Mich lässt hellhörig werden, dass Betriebe nach eigener Aussage keine "passenden" Auszubildenden finden. Ich frage mich schon lange, was das heißt. Geht es um Pünktlichkeit, Zuverlässigkeit und Fleiß, also Werte, die mit Blick auf "künftige Sicherung unseres Wohlstands" auch über das Handwerk hinaus weiter im Fokus stehen? Ist es jemand mit Vorwissen? Geht es um Schulnoten? "Passt" jemand, der zwar nicht mit dem Schulzeugnis punktet, aber neugierig ist auf ein breites Berufsspektrum und den Betrieb mit Kreativität bereichern könnte? Für mich ist häufig nicht klar zu erkennen, was "passend" bedeutet. Das wirkt sich eventuell auch auf die Suche nach Personal aus.

Das Malerhandwerk bildet auch viele Auszubildende mit Hauptschulabschluss oder ganz ohne Abschluss aus. Das ist oft schwierig. Viele Chefs schaffen es nicht, sich mit dadurch entstehenden Problemen auseinanderzusetzen.

Absolut. Aber viele Chefs wollen auch nichts in andere Hände geben. Und was heißt "problematisch"? In meiner Erfahrung war es immer dann problematisch, wenn Denken und Handeln des Kindes oder Jugendlichen von meinen Wertvorstellungen abwichen. Jeder Mensch ist eine Persönlichkeit mit Ecken und Kanten und alle sind letztlich das Ergebnis von Erziehung und Gesellschaft der vorherigen Generation. Schon vor Jahren bin ich mehr und mehr einen Schritt zurückgetreten und habe kritisch reflektiert. Mir diese Zeit zum Beobachten zu nehmen, fragen, ohne zu kontrollieren, stärker hin- und zuhören, hat meine Haltung und Beziehung zu jungen Menschen wesentlich verändert, für beide Seiten eine enorme Weiterentwicklung.

Wie könnten solche Erkenntnisse in die Breite getragen werden?

Ich beschäftige mich schon lange mit den Herausforderungen des Handwerks in einer sich verändernden Arbeitswelt.

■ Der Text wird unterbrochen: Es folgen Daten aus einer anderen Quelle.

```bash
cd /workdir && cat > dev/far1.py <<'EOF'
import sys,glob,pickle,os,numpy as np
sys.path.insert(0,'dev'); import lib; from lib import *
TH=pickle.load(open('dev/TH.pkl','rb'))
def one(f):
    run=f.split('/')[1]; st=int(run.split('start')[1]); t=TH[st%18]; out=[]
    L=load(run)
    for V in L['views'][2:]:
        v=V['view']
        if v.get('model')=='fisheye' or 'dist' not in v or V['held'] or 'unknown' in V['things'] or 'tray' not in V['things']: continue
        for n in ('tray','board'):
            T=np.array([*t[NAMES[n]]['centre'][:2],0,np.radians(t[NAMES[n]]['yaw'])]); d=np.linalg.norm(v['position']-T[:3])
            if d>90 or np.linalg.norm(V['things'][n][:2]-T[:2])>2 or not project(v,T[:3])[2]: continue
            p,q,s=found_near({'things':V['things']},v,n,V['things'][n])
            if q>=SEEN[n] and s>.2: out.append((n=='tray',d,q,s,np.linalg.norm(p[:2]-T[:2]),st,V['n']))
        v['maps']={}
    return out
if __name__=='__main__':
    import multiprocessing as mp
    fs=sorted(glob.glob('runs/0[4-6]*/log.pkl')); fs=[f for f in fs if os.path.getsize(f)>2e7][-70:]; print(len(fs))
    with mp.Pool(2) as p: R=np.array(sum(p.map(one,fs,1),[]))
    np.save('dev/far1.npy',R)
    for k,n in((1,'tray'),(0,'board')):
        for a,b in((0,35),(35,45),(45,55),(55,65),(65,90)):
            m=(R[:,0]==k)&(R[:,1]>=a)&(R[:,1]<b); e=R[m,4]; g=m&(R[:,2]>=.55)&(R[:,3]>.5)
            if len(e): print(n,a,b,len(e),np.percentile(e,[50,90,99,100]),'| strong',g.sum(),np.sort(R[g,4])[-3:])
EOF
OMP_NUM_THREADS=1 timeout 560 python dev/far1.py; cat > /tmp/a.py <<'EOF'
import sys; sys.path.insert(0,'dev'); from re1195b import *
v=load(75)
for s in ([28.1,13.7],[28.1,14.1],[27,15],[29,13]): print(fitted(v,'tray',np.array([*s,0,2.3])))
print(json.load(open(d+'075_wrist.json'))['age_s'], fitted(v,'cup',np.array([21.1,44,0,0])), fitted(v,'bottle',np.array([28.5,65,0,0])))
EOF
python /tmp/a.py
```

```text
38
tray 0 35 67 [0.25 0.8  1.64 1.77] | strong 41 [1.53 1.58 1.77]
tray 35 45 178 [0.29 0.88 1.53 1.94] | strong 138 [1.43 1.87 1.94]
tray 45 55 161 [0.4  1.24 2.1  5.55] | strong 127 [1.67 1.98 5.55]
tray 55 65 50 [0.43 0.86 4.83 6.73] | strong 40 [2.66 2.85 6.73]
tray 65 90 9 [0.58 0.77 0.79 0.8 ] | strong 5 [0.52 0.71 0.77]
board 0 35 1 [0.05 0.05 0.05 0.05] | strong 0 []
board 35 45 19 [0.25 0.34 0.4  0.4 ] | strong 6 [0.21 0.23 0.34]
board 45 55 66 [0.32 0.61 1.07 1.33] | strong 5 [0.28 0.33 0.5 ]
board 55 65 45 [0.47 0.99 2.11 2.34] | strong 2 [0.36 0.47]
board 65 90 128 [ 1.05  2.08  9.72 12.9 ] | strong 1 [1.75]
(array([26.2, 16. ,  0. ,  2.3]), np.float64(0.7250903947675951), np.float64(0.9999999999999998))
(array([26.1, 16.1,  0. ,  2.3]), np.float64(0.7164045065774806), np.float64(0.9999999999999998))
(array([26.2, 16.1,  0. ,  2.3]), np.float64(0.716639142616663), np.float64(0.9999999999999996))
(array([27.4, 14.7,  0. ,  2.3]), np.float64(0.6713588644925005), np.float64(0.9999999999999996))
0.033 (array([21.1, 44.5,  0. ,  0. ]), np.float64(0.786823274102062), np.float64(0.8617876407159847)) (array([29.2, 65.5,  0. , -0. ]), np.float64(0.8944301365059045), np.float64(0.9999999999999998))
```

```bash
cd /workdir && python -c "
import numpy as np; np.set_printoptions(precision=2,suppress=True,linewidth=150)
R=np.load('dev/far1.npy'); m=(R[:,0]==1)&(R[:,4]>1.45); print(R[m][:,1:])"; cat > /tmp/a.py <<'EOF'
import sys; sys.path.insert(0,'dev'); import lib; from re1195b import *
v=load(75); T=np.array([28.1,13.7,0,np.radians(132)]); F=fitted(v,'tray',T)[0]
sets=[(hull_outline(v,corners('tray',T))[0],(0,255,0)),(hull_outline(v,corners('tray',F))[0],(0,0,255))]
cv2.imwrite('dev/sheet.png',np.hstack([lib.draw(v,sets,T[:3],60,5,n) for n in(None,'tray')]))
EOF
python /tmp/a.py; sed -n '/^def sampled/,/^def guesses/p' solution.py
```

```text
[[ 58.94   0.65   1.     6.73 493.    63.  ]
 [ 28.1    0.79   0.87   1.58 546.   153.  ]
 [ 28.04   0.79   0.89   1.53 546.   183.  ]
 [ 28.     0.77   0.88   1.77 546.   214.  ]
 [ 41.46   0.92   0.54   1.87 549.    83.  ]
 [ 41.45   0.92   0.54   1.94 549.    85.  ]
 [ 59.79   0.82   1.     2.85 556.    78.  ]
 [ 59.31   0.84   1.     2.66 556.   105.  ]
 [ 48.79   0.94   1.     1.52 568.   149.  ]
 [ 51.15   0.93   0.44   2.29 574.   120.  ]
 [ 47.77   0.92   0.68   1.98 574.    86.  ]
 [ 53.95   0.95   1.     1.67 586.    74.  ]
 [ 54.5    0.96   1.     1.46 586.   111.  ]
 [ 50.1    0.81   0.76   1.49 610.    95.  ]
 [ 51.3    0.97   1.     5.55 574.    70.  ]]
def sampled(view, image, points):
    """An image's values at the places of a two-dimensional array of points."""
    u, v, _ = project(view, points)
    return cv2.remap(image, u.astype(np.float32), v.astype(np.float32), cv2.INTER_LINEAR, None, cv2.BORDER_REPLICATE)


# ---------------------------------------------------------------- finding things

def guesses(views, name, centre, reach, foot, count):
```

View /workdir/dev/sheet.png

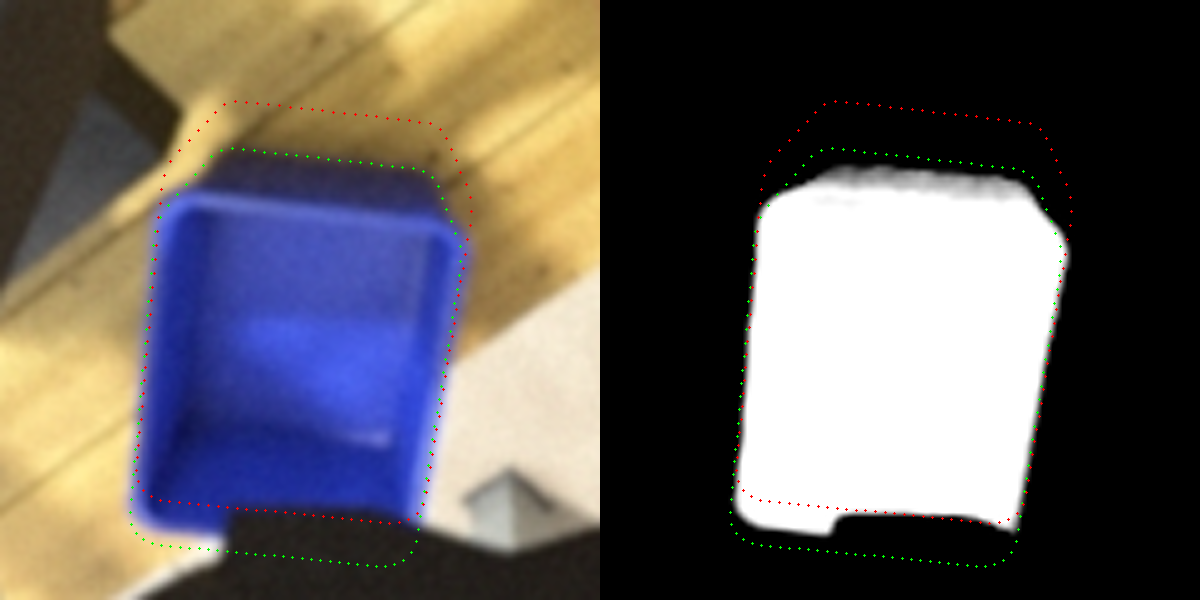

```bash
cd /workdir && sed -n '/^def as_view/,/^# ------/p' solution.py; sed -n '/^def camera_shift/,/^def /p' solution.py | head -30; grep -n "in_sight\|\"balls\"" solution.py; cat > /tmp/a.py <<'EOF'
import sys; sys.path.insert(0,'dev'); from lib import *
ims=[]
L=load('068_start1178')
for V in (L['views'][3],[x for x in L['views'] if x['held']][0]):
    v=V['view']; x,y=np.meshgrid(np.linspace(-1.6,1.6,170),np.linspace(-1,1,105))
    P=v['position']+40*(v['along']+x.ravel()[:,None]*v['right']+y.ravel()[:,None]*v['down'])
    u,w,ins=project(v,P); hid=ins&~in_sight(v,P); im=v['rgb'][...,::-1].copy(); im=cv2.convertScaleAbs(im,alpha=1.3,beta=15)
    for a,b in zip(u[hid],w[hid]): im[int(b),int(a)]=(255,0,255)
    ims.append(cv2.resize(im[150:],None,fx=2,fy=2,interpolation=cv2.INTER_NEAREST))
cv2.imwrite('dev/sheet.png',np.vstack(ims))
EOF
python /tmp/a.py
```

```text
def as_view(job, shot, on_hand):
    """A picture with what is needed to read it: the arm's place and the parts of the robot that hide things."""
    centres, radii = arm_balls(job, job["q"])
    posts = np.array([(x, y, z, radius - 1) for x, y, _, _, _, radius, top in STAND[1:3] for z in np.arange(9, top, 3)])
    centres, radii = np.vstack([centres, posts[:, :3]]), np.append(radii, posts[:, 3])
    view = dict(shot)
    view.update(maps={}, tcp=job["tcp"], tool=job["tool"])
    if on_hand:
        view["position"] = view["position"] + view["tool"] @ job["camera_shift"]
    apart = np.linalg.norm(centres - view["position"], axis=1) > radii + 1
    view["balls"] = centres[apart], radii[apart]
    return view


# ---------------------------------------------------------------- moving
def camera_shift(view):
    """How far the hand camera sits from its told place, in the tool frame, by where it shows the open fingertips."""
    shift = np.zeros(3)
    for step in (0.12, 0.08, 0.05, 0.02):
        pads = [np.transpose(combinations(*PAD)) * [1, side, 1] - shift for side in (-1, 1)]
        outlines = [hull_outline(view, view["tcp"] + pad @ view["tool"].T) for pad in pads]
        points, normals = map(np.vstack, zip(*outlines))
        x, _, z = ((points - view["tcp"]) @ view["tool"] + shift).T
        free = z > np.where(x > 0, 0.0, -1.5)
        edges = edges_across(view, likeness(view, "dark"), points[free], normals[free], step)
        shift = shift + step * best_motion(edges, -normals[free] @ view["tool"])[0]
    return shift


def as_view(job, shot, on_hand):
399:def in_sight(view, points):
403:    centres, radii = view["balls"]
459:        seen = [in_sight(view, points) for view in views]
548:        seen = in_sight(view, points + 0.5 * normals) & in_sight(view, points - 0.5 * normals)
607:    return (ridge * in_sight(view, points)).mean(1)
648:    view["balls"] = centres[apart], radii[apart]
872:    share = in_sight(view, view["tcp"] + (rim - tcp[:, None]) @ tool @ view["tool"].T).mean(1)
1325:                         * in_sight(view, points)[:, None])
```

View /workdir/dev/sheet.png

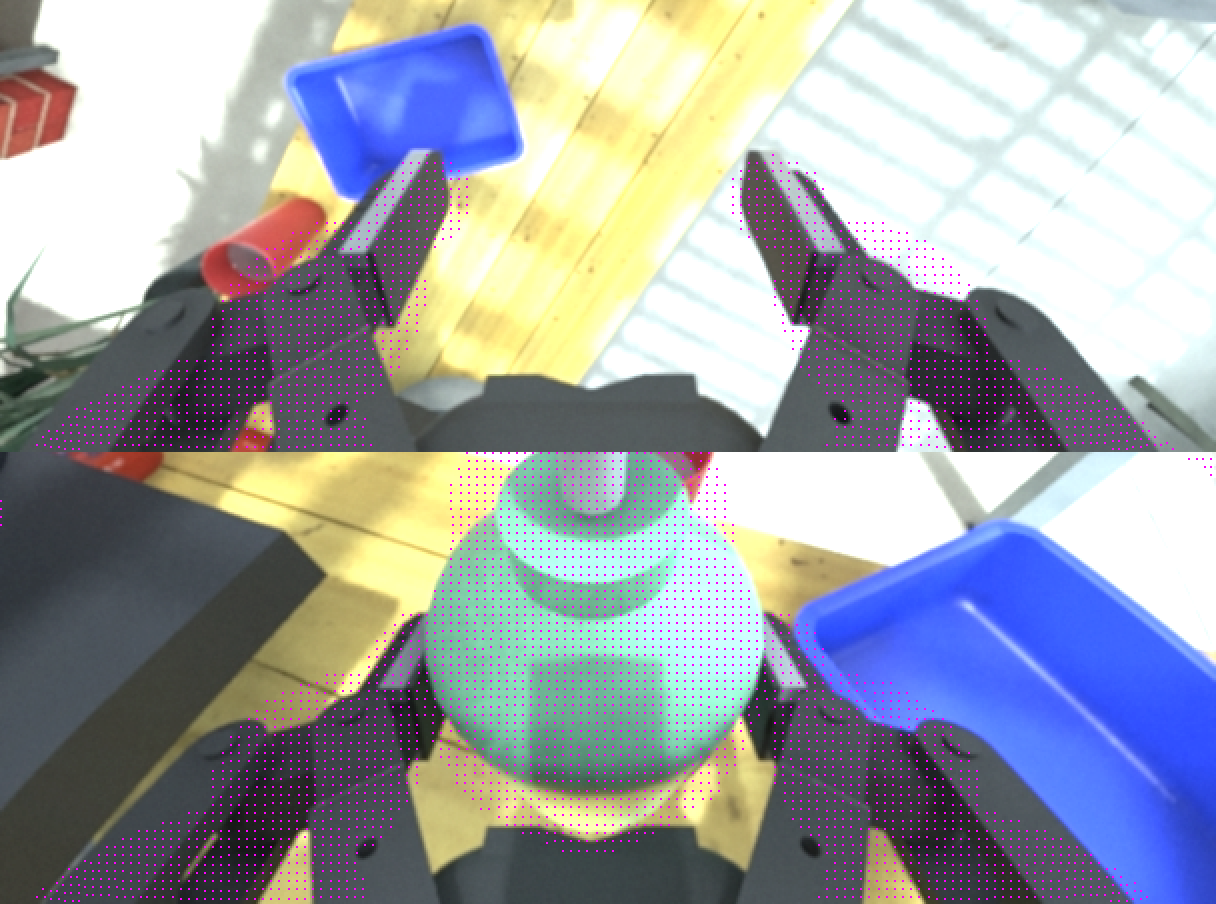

Auf Auszubildende bezogen gibt es inzwischen einige Studien, zum Beispiel zum Ghosting, wenn also Auszubildende trotz Vertrag nicht erscheinen. Andererseits höre ich von Jugendlichen, dass auch sie Ghosting erleben, wenn Betriebe nicht oder erst nach Wochen auf ihre Bewerbung reagieren. Mich macht das stutzig und mir werden die Gründe auf betrieblicher Seite zu wenig erforscht. Das aber könnte das Thema Ausbildung voranbringen.

Müssten sich Meister und Ausbilder dann auch anders auf die Ausbildung vorbereiten?

Dazu fällt mir spontan die Aussage eines Unternehmers ein: Personalentwicklung und -führung kamen ihm in der Meisterprüfungsvorbereitung zu kurz. Natürlich, Handwerk ist Technik, Kern der Meisterprüfung als "Befähigungsnachweis" ist seit jeher die Sach- und Fachkompetenz, eben das "Was". Doch der Prozess vom "Was" zum "Warum" der Mensch etwas tut hat sich umgekehrt. Sinn und Bewusstsein stehen inzwischen an erster Stelle und nicht mehr der reine Broterwerb.